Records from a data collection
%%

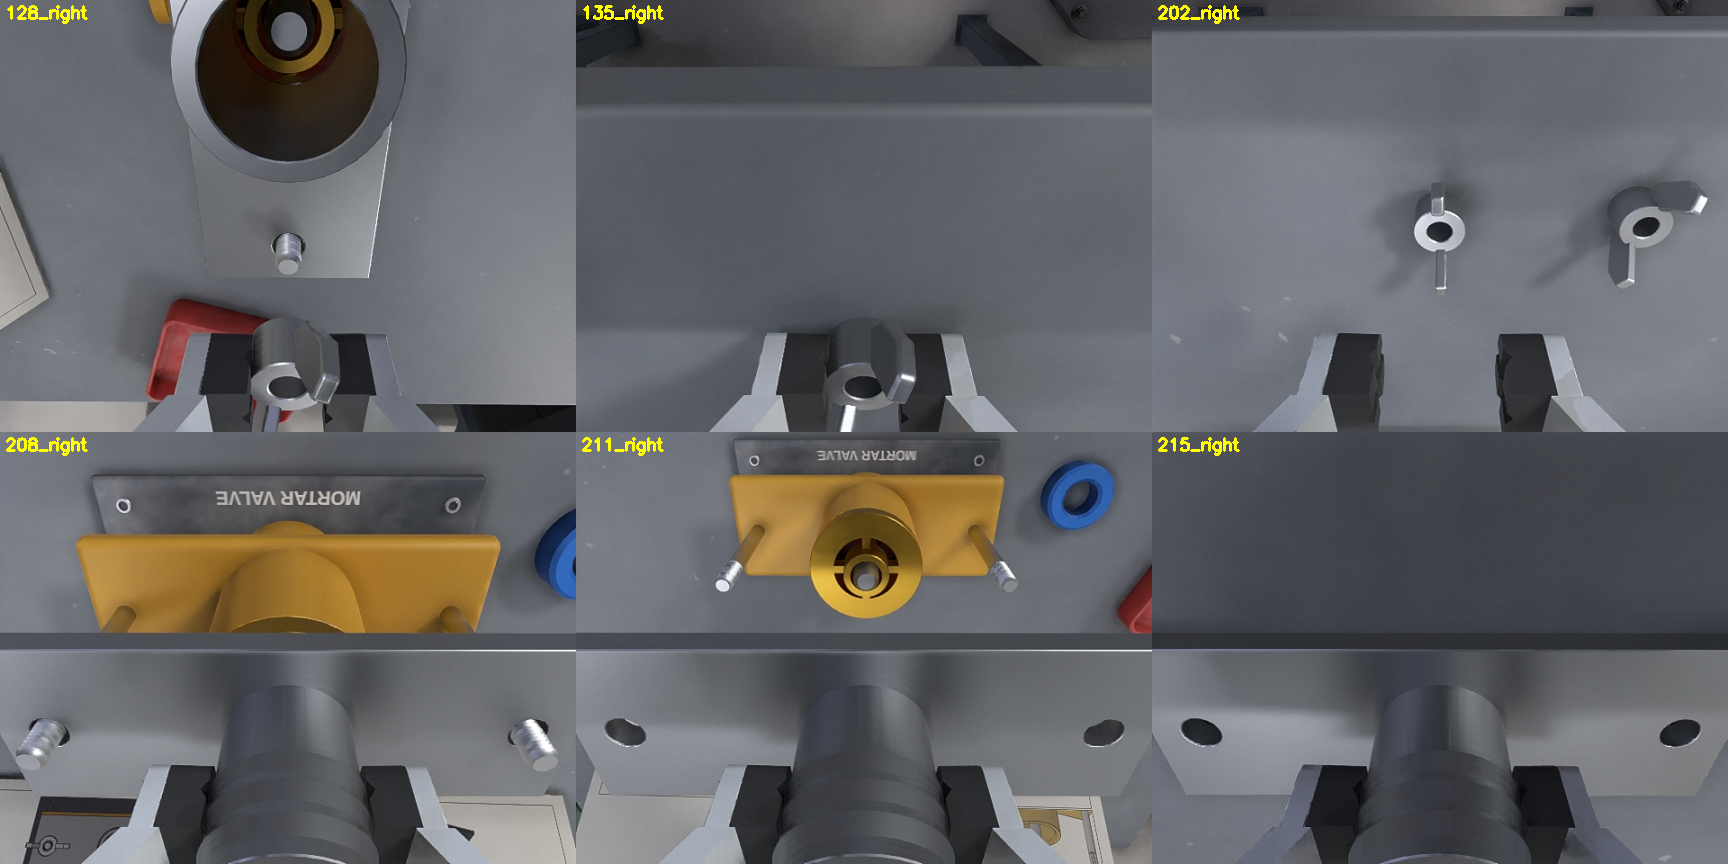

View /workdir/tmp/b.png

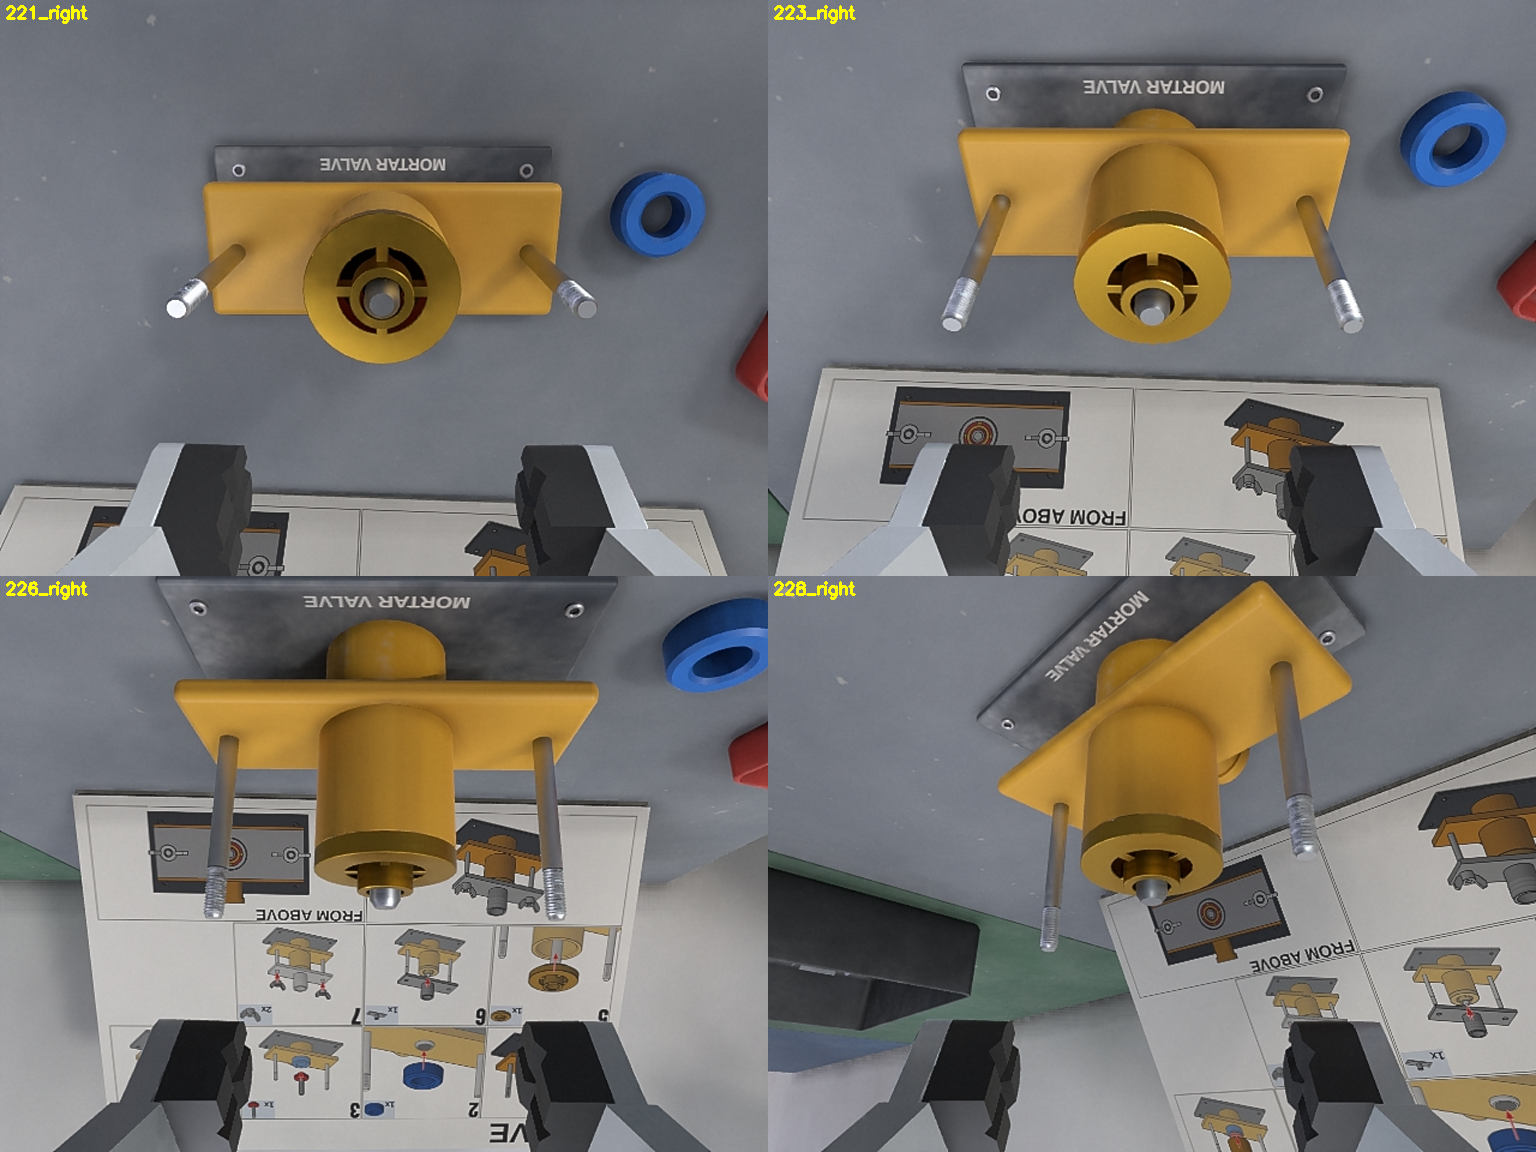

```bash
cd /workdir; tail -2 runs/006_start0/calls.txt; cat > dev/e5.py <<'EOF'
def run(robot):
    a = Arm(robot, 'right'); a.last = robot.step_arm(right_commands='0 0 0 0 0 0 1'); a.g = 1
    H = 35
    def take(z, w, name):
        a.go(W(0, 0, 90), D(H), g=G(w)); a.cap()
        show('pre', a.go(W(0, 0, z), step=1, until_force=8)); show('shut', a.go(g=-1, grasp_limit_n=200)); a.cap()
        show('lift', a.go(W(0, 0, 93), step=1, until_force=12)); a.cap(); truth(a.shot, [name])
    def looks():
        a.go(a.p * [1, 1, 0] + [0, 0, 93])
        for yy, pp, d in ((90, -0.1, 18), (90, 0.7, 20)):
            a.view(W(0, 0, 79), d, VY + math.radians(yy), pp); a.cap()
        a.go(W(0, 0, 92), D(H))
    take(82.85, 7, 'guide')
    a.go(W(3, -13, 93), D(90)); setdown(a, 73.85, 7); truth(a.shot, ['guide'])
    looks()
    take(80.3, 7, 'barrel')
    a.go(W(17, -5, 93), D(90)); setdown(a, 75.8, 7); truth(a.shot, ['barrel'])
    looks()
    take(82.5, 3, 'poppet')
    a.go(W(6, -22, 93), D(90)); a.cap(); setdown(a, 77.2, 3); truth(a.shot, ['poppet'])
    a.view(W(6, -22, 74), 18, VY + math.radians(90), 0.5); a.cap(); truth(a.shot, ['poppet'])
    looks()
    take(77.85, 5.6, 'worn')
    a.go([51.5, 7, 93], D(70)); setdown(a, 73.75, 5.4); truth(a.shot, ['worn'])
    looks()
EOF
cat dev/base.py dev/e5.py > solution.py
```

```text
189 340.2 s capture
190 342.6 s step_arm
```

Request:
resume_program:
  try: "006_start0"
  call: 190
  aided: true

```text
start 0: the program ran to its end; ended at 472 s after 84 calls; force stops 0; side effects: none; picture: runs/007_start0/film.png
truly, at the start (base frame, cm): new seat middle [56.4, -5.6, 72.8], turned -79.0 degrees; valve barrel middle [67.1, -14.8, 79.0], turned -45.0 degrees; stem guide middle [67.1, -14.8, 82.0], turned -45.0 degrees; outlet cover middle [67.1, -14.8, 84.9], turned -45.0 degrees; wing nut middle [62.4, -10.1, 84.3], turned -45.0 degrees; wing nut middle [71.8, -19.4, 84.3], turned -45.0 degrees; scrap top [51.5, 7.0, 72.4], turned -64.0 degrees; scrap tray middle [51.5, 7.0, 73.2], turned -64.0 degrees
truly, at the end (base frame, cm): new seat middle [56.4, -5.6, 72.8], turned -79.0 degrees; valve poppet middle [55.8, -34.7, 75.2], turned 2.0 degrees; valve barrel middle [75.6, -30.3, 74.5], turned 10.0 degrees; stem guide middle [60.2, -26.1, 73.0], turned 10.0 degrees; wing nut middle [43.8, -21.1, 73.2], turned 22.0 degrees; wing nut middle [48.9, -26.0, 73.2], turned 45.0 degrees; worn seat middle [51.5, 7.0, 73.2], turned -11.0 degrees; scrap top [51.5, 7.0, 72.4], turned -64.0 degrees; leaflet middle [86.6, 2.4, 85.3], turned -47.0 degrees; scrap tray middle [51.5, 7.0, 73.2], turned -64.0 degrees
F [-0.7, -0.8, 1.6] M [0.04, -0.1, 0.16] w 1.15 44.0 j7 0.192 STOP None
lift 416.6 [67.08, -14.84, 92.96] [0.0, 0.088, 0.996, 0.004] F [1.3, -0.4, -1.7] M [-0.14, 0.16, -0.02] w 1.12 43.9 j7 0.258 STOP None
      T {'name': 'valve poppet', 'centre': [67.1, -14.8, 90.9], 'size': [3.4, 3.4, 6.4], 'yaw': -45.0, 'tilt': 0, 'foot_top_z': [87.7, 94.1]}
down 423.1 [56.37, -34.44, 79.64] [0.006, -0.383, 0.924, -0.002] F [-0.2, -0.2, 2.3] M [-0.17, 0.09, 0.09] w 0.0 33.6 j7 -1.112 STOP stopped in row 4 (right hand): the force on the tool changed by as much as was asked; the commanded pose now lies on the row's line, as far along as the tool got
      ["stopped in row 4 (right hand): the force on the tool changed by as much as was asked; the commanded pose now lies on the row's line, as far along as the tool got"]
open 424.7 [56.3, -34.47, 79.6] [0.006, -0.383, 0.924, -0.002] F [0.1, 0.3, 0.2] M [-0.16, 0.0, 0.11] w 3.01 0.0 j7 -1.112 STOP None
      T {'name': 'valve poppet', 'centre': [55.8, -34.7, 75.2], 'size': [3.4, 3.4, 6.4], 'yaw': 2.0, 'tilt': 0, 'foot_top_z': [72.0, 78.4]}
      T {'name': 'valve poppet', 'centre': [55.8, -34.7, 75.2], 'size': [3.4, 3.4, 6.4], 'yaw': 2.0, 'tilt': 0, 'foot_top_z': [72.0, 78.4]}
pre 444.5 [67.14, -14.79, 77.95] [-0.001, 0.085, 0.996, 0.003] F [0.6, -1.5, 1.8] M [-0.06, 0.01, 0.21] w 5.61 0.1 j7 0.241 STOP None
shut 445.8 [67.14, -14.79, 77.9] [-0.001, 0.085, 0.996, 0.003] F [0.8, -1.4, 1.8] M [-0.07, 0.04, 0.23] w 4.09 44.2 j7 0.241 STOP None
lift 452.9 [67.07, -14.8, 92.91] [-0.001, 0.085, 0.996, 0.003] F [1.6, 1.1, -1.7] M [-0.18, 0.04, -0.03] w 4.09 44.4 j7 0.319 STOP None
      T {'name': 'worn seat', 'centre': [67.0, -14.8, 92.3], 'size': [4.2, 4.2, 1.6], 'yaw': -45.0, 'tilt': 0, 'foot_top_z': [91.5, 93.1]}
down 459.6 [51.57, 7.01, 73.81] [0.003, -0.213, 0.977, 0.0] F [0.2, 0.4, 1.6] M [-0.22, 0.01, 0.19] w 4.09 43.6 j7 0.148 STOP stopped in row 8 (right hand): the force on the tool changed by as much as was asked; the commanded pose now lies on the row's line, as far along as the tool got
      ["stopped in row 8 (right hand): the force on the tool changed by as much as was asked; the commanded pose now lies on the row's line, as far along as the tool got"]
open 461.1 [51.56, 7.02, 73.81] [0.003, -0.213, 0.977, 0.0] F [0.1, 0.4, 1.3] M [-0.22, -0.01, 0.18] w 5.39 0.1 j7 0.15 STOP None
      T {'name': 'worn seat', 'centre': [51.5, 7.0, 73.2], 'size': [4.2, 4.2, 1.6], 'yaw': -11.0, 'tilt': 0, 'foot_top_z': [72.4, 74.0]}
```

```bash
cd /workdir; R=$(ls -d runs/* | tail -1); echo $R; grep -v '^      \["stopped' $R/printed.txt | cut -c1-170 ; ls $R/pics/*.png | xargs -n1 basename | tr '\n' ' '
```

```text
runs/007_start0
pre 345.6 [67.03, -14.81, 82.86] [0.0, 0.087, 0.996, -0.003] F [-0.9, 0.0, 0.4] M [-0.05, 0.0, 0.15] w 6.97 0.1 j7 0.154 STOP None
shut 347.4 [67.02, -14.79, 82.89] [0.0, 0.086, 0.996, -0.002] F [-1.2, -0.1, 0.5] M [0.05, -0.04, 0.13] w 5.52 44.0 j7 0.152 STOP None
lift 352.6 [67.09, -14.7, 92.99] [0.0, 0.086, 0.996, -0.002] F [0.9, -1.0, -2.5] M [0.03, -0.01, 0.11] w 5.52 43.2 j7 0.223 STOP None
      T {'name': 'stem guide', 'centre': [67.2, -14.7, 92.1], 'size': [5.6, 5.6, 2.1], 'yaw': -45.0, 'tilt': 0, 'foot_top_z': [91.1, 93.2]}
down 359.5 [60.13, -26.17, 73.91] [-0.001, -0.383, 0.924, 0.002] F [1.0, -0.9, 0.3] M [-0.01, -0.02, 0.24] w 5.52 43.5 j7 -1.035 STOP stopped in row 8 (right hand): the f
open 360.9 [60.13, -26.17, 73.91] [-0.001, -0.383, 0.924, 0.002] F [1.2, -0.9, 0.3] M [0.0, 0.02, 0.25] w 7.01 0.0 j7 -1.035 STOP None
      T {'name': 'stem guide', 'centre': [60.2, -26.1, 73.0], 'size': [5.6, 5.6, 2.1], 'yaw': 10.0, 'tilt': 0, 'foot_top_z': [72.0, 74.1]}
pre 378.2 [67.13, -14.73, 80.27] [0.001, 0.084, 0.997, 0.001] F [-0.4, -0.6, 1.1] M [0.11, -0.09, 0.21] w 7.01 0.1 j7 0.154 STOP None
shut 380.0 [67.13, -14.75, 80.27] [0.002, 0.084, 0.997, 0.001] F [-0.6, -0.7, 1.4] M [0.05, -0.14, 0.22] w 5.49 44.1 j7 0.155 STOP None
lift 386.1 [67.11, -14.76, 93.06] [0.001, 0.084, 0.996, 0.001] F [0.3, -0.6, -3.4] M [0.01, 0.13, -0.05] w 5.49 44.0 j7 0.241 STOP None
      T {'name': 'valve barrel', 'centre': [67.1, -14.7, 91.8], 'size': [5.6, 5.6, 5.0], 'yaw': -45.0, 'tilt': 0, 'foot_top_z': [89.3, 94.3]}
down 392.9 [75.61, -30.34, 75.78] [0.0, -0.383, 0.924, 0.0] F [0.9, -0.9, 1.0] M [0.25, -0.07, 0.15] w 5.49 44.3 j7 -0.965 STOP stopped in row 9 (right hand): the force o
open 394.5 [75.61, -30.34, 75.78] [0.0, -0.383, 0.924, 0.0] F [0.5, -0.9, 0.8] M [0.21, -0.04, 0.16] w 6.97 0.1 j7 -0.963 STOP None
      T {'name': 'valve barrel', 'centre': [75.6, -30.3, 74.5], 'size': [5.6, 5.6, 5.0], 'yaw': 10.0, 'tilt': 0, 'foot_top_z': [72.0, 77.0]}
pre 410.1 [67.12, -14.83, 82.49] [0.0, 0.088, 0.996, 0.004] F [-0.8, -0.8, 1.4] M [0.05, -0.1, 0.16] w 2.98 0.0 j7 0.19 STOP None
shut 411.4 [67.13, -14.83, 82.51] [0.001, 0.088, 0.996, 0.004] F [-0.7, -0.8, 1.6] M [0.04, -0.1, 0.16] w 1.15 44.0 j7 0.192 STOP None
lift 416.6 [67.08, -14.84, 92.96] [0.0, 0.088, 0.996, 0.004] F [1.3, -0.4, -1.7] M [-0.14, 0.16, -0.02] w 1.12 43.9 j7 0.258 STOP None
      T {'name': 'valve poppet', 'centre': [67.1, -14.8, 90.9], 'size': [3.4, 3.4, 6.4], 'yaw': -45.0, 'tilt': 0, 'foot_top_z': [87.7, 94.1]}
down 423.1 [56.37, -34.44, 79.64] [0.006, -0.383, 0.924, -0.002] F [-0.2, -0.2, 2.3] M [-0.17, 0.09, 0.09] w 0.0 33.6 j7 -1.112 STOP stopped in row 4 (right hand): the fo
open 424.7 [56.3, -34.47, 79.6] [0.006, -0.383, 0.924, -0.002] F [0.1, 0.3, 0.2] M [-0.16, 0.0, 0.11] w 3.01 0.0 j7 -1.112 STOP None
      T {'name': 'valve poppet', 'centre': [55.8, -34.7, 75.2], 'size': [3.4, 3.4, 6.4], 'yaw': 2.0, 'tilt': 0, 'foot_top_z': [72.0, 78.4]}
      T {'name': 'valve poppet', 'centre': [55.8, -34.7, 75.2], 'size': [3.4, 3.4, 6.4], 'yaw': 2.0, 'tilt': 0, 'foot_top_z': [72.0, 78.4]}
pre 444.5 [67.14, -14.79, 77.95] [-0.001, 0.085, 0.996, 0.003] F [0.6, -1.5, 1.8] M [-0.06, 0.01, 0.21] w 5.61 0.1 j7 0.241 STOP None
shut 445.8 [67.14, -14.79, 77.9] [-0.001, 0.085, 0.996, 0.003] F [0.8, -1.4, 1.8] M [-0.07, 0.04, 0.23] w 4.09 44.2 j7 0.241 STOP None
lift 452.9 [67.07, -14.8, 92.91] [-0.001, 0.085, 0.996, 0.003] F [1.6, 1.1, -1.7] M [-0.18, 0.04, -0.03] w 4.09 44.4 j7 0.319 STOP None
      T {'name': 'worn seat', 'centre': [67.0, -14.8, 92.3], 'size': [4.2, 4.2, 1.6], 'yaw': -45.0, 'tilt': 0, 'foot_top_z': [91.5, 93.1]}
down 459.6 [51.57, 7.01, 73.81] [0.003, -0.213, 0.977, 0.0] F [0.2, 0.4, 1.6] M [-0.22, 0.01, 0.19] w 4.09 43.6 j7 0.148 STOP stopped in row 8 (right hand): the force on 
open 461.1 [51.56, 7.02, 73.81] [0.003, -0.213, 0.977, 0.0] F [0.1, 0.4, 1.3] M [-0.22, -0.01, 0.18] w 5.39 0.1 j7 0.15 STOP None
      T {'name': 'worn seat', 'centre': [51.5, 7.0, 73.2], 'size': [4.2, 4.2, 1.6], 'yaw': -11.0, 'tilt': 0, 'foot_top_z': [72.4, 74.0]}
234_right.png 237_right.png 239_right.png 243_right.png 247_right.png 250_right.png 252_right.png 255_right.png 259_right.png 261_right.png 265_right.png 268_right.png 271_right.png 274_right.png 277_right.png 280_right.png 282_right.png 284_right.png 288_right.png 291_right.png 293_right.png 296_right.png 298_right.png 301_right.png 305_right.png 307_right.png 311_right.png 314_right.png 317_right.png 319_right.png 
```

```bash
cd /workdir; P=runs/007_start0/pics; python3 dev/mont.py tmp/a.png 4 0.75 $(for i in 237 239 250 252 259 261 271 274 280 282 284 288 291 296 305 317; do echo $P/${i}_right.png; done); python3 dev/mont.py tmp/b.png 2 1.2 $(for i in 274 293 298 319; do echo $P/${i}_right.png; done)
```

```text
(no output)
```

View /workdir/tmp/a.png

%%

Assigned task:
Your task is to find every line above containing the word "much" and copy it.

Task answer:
down 423.1 [56.37, -34.44, 79.64] [0.006, -0.383, 0.924, -0.002] F [-0.2, -0.2, 2.3] M [-0.17, 0.09, 0.09] w 0.0 33.6 j7 -1.112 STOP stopped in row 4 (right hand): the force on the tool changed by as much as was asked; the commanded pose now lies on the row's line, as far along as the tool got
      ["stopped in row 4 (right hand): the force on the tool changed by as much as was asked; the commanded pose now lies on the row's line, as far along as the tool got"]
down 459.6 [51.57, 7.01, 73.81] [0.003, -0.213, 0.977, 0.0] F [0.2, 0.4, 1.6] M [-0.22, 0.01, 0.19] w 4.09 43.6 j7 0.148 STOP stopped in row 8 (right hand): the force on the tool changed by as much as was asked; the commanded pose now lies on the row's line, as far along as the tool got
      ["stopped in row 8 (right hand): the force on the tool changed by as much as was asked; the commanded pose now lies on the row's line, as far along as the tool got"]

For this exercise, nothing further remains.